Monday, June 14, 2021

Who?!!!?? Me??!!???

 

Twenty-nine years ago today, June 14, I was ordained. 

The service was in the gymnasium at Grove City College, location of the 1992 Western PA Annual Conference of the United Methodist Church. Bishop George Bashore presided. It was a warm, sunny, June Sunday. Following the service, my family celebrated at "Quaker Steak and Lube."

During the service was the first time I heard and sung the hymn, "Here, I Am Lord"  the lyrics of which come from the call of Samuel as highlighted in I Samuel 3. That hymn remains a personal favorite sung often during mission trip commissionings and laity Sundays. 

Being ordained has afforded me the opportunity to be present in major moments in  persons' lives. I have anointed the dying, baptized infants, been present for a person's first confession of faith, officiated at funerals working to honor the life of the deceased in ways personal and poignant. I have been the officiant for weddings where my first time I neglected to tell the congregation to "please be seated" and they stood the entire service.  The sanctuary had the tall candle holders on the end of the pews so I never noticed.  

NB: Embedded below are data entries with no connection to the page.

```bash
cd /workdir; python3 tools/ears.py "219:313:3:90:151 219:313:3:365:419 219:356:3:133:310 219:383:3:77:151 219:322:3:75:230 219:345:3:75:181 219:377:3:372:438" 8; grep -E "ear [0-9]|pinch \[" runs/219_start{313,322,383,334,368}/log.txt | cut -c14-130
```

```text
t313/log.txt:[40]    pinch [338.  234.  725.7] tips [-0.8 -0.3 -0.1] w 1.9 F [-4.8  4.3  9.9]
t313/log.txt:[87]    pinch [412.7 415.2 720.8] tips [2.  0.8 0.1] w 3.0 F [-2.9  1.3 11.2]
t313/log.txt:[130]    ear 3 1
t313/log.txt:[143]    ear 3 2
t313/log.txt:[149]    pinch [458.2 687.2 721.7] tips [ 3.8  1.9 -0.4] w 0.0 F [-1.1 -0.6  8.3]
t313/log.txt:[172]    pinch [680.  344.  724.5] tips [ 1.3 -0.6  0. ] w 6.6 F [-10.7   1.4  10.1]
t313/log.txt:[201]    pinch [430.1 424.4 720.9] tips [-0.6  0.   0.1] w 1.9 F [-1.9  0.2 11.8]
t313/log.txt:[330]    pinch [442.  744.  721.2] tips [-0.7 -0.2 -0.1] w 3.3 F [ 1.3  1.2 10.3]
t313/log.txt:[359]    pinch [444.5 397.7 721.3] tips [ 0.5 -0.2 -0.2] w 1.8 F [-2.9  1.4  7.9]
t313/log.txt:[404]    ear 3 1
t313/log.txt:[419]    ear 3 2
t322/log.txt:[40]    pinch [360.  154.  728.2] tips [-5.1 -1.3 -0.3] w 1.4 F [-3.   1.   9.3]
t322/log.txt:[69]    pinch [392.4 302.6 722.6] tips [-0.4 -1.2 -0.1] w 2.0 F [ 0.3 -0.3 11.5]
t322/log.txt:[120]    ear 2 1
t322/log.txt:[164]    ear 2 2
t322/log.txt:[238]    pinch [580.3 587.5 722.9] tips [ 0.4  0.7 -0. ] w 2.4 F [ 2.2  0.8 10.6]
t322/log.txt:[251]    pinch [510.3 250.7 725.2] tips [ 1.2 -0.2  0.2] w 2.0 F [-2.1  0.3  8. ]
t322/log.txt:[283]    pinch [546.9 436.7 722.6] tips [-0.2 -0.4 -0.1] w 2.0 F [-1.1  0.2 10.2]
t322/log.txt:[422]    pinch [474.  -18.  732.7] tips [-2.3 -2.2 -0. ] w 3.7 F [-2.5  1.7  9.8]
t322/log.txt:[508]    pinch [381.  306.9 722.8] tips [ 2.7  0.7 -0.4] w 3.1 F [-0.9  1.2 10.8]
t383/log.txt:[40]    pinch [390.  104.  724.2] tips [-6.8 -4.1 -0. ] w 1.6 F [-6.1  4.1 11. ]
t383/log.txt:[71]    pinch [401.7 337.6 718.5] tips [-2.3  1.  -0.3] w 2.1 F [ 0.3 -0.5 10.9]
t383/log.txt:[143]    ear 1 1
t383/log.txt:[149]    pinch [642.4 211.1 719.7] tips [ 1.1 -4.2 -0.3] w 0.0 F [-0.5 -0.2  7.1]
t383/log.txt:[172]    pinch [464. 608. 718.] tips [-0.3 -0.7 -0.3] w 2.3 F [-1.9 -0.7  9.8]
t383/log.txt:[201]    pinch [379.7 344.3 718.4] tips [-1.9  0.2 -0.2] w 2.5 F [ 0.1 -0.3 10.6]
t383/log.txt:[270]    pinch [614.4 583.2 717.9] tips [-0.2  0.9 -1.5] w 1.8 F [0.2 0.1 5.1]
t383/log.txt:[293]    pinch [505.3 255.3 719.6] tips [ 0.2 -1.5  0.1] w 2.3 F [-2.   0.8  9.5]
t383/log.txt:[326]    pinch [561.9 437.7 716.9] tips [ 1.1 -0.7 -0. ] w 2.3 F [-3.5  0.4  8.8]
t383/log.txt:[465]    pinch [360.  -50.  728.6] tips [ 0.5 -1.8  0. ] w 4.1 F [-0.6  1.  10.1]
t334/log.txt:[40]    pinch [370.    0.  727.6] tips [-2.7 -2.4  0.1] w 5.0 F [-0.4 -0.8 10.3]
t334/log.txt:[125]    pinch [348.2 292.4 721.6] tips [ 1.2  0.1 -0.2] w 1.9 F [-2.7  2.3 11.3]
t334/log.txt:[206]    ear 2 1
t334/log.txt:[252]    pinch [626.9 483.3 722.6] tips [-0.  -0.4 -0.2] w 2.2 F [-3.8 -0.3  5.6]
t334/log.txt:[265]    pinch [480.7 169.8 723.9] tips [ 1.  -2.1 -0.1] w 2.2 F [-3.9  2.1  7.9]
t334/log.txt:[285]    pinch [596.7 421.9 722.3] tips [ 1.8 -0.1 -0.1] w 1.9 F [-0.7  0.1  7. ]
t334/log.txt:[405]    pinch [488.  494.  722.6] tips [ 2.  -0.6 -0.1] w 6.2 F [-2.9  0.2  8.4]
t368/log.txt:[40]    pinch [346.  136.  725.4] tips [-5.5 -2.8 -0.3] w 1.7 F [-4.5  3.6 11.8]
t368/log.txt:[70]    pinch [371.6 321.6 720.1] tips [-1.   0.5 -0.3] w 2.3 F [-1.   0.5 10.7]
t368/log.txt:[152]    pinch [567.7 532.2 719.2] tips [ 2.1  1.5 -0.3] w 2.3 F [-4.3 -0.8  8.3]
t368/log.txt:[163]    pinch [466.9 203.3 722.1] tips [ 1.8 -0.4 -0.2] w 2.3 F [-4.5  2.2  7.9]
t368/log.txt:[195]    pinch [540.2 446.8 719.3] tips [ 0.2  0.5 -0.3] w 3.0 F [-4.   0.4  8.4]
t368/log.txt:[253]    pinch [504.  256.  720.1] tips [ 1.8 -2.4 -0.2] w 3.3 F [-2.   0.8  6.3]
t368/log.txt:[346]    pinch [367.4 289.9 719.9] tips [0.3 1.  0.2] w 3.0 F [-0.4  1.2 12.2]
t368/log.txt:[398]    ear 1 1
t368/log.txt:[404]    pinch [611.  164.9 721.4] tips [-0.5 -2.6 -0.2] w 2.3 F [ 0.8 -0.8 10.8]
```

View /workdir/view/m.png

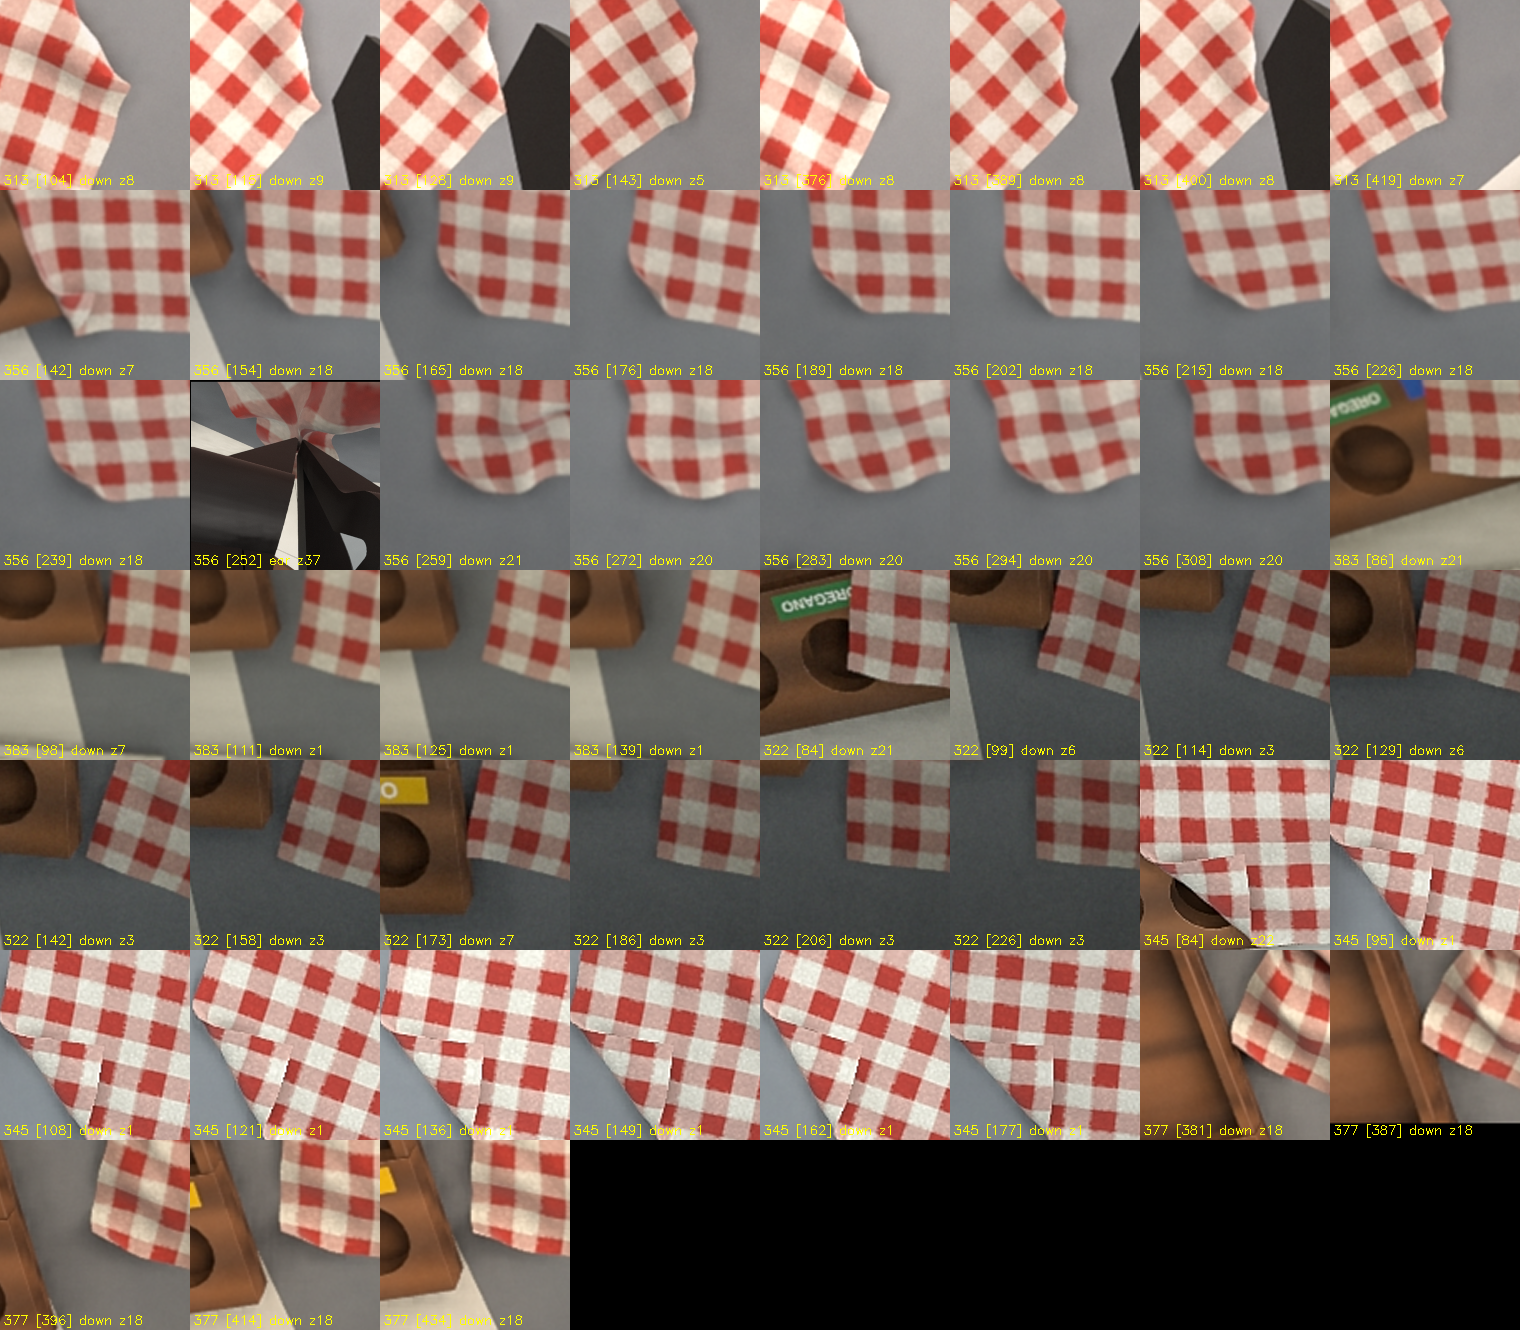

Why someone didn't just sit down is a mystery to me, yet, I know that during morning worship if during the first hymn I did not stand up and raise my arm to invite congregants to rise, they would stay seated. I always wanted to raise my arm and then lower it, raise and lower and get a kind of congregational wave going.

A recent Gallup Survey revealed that for the first time Americans' membership in a worship community is below 50% with younger generations (Millenial and Z) reporting zero religious affiliation. 

The church has done it to ourselves.  I am not the least bit surprised of the survey results. This has been coming. 

I took the photo to the left several years ago while on vacation in Virginia; I thought it perfectly captured the institution of the church as I have experienced it. Alas, things have only gotten worse. Church leadership has become inefffectual and irrelveant in persons' lives. When a major social event such as yet another mass shooting or the backlog of immigrants at the Southern border, a majority of clergy fail to mention or address this during worship. Say something.  Even more do something. As the old saying goes, "the oppositie of love isn't hate, it's apathy." Alas, with justifiable proof too many people feel the church does not care about them.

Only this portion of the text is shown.